Judge Vinson wrote the following:
It is difficult to imagine that a nation which began, at least in part, as the result of opposition to a British mandate giving the East India Company a monopoly and imposing a nominal tax on all tea sold in America would have set out to create a government with the power to force people to buy tea in the first place. If Congress can penalize a passive individual for failing to engage in commerce, the enumeration of powers in the Constitution would have been in vain for it would be ‘difficult to perceive any limitation on federal power’ and we would have a Constitution in name only.
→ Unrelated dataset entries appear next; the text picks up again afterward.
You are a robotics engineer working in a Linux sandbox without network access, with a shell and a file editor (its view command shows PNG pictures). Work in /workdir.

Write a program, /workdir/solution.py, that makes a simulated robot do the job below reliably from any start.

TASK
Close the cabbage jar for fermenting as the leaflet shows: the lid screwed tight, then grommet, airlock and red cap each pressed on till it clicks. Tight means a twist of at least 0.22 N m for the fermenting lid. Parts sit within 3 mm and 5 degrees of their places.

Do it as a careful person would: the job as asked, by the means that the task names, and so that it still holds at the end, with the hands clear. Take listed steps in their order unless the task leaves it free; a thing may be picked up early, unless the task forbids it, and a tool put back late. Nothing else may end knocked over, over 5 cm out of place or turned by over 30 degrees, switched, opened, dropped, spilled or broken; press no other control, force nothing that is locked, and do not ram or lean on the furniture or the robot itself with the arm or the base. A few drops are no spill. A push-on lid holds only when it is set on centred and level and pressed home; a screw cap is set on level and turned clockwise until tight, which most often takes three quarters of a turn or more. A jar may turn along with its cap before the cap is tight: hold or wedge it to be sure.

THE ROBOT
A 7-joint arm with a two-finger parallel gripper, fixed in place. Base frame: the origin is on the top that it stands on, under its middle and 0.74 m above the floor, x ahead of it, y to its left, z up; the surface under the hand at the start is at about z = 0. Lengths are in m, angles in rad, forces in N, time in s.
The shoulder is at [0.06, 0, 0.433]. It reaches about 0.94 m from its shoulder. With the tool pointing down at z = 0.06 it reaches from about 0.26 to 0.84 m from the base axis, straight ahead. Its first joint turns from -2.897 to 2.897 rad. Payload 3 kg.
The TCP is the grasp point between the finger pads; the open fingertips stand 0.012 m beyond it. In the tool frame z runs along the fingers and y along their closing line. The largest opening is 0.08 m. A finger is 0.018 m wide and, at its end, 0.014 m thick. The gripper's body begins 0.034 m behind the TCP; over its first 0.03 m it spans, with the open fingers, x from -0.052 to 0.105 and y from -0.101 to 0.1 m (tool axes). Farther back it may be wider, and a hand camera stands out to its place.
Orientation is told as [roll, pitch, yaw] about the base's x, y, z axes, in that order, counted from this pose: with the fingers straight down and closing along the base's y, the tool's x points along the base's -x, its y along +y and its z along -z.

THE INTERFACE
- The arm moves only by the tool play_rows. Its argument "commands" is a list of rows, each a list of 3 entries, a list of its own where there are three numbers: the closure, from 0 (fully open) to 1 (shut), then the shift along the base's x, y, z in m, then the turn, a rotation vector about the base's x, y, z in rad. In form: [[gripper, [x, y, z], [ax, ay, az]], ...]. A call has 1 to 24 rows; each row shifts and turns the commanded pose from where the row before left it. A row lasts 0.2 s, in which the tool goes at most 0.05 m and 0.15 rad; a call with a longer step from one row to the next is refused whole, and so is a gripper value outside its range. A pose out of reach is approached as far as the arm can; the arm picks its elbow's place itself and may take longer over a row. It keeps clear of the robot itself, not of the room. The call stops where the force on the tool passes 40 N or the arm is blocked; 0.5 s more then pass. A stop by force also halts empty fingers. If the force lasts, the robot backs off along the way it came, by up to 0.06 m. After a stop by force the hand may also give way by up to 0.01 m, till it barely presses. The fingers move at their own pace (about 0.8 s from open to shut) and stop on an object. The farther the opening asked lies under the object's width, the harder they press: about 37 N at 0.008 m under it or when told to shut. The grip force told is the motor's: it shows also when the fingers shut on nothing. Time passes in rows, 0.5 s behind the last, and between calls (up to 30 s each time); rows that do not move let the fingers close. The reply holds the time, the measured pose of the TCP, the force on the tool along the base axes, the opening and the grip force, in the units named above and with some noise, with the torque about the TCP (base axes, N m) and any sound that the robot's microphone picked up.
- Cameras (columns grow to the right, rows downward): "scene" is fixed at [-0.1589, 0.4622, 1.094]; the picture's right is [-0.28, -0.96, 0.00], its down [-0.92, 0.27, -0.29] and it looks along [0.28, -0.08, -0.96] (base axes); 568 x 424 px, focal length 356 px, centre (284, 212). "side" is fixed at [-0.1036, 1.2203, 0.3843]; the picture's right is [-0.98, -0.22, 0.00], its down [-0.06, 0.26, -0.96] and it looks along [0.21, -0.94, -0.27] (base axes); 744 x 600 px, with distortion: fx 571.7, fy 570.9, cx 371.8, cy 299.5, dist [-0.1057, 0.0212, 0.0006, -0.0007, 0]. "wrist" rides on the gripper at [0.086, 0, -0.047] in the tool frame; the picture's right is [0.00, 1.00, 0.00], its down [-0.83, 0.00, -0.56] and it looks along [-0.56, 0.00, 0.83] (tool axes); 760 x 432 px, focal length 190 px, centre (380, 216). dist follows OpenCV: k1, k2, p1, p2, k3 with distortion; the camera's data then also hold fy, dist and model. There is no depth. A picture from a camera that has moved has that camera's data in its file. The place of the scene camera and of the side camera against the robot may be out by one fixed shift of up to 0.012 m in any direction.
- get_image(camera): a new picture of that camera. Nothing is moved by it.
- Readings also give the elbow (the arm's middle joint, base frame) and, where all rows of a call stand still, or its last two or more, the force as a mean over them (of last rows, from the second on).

Judge Vinson sided with Alabama, Alaska, Arizona, Colorado, Florida, Georgia, Idaho, Indiana, Iowa, Kansas, Louisiana, Maine, Michigan, Mississippi, Nebraska, Nevada, North Dakota, Ohio, Pennsylvania, South Carolina, South Dakota, Texas, Utah, Washington, Wisconsin, and Wyoming to hold that “The Patient Protection and Affordable Care Act” is unconstitutional.
Conn Carroll of The Foundry argues that this idea needs to be expunged from the law books.
The United States economy, and the American people, cannot wait for the Supreme Court to render a final decision. Obamacare is not just a judicial question. It is a fundamental question about what kind of country we want to live in. Do we want an America of limited government and vibrant economic growth? Or do we want to move toward an unlimited European-style welfare state?
Mike Franc, Vice President for Government Relations at The Heritage Foundation argues that the Obama Administration should listen to the Florida court and suspend ObamaCare.
Now, the White House faces a simple and straightforward choice: Will President Obama abide by a decision arrived at by a federal district court judge pursuant to all applicable federal procedural niceties, or, unilaterally ignore the rule of law, as he has done in the past?
Any way you look at the issue, ObamaCare is in serious condition with the American people, the federal judiciary and Congress. If President Obama does not take the many legal and political challenges to his unconstitutional health care law seriously, he may force the federal Courts and the Congress to take extraordinary measures to erase ObamaCare from the Federal Code. Hopefully cooler heads prevail on the President to do the right thing, listen to the American people, the courts and Congress – repeal ObamaCare right now.